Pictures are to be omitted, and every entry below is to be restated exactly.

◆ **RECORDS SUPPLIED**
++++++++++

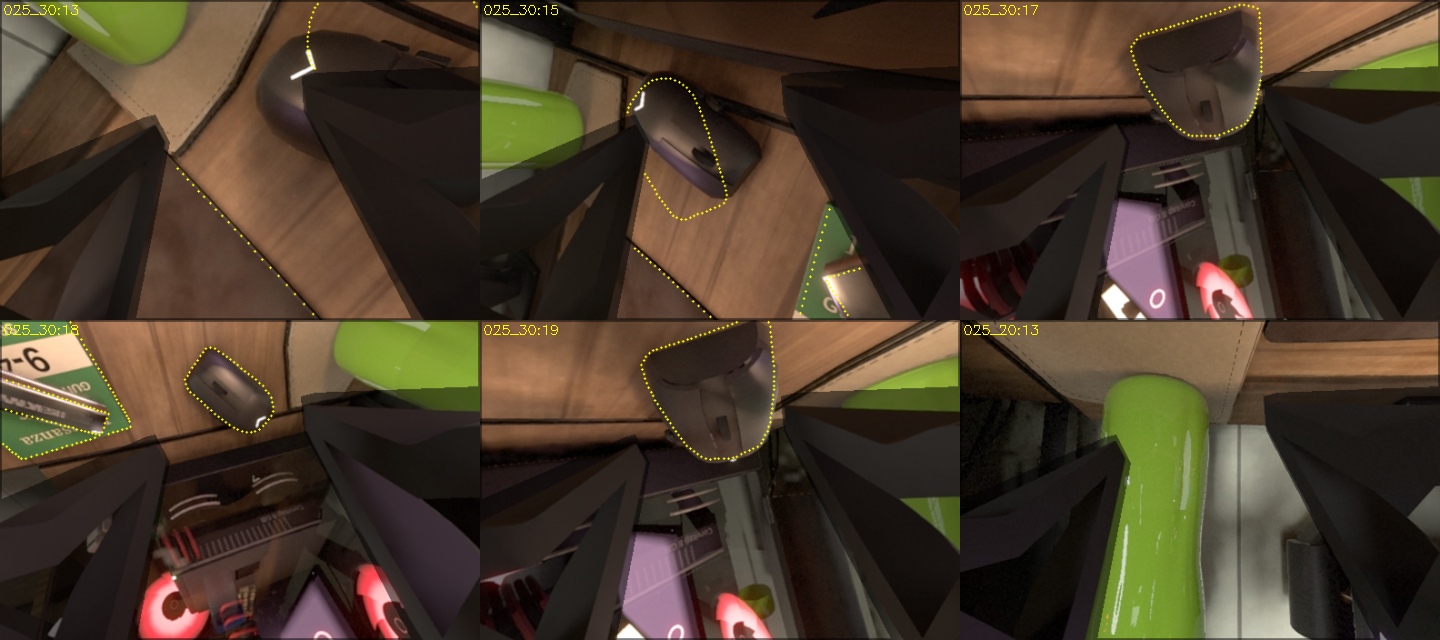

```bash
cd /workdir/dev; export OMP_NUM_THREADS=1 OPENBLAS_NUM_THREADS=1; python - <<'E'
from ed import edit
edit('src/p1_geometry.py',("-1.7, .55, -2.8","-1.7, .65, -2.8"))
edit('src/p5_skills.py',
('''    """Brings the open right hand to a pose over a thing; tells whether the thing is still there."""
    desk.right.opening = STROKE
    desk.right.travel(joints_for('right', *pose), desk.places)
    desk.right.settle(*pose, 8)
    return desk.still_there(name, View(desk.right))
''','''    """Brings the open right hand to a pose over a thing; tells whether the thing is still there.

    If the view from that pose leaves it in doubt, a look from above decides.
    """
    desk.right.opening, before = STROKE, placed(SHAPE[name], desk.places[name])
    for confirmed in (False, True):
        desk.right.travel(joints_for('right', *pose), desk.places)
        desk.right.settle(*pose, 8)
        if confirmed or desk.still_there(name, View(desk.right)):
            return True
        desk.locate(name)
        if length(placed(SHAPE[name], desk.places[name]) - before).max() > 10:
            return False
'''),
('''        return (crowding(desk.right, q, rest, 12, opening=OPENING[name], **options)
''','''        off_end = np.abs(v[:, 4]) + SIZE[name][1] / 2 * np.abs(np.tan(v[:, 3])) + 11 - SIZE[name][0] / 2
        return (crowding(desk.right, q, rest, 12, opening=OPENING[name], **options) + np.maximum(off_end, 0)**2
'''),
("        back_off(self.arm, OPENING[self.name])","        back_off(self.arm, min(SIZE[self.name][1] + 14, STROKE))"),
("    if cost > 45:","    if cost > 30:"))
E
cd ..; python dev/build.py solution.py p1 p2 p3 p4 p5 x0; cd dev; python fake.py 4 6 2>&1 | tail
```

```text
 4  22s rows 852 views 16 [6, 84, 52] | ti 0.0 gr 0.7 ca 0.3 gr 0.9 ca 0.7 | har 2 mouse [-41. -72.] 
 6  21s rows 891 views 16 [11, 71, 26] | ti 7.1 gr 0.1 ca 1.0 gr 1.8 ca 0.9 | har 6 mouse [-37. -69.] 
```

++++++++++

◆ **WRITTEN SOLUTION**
```bash
cd /workdir/dev; export OMP_NUM_THREADS=1 OPENBLAS_NUM_THREADS=1; python - <<'E'
from ed import edit
edit('src/p1_geometry.py',("-1.7, .55, -2.8","-1.7, .65, -2.8"))
edit('src/p5_skills.py',
('''    """Brings the open right hand to a pose over a thing; tells whether the thing is still there."""
    desk.right.opening = STROKE
    desk.right.travel(joints_for('right', *pose), desk.places)
    desk.right.settle(*pose, 8)
    return desk.still_there(name, View(desk.right))
''','''    """Brings the open right hand to a pose over a thing; tells whether the thing is still there.

    If the view from that pose leaves it in doubt, a look from above decides.
    """
    desk.right.opening, before = STROKE, placed(SHAPE[name], desk.places[name])
    for confirmed in (False, True):
        desk.right.travel(joints_for('right', *pose), desk.places)
        desk.right.settle(*pose, 8)
        if confirmed or desk.still_there(name, View(desk.right)):
            return True
        desk.locate(name)
        if length(placed(SHAPE[name], desk.places[name]) - before).max() > 10:
            return False
'''),
('''        return (crowding(desk.right, q, rest, 12, opening=OPENING[name], **options)
''','''        off_end = np.abs(v[:, 4]) + SIZE[name][1] / 2 * np.abs(np.tan(v[:, 3])) + 11 - SIZE[name][0] / 2
        return (crowding(desk.right, q, rest, 12, opening=OPENING[name], **options) + np.maximum(off_end, 0)**2
'''),
("        back_off(self.arm, OPENING[self.name])","        back_off(self.arm, min(SIZE[self.name][1] + 14, STROKE))"),
("    if cost > 45:","    if cost > 30:"))
E
cd ..; python dev/build.py solution.py p1 p2 p3 p4 p5 x0; cd dev; python fake.py 4 6 2>&1 | tail
```

```text
 4  22s rows 852 views 16 [6, 84, 52] | ti 0.0 gr 0.7 ca 0.3 gr 0.9 ca 0.7 | har 2 mouse [-41. -72.] 
 6  21s rows 891 views 16 [11, 71, 26] | ti 7.1 gr 0.1 ca 1.0 gr 1.8 ca 0.9 | har 6 mouse [-37. -69.] 
```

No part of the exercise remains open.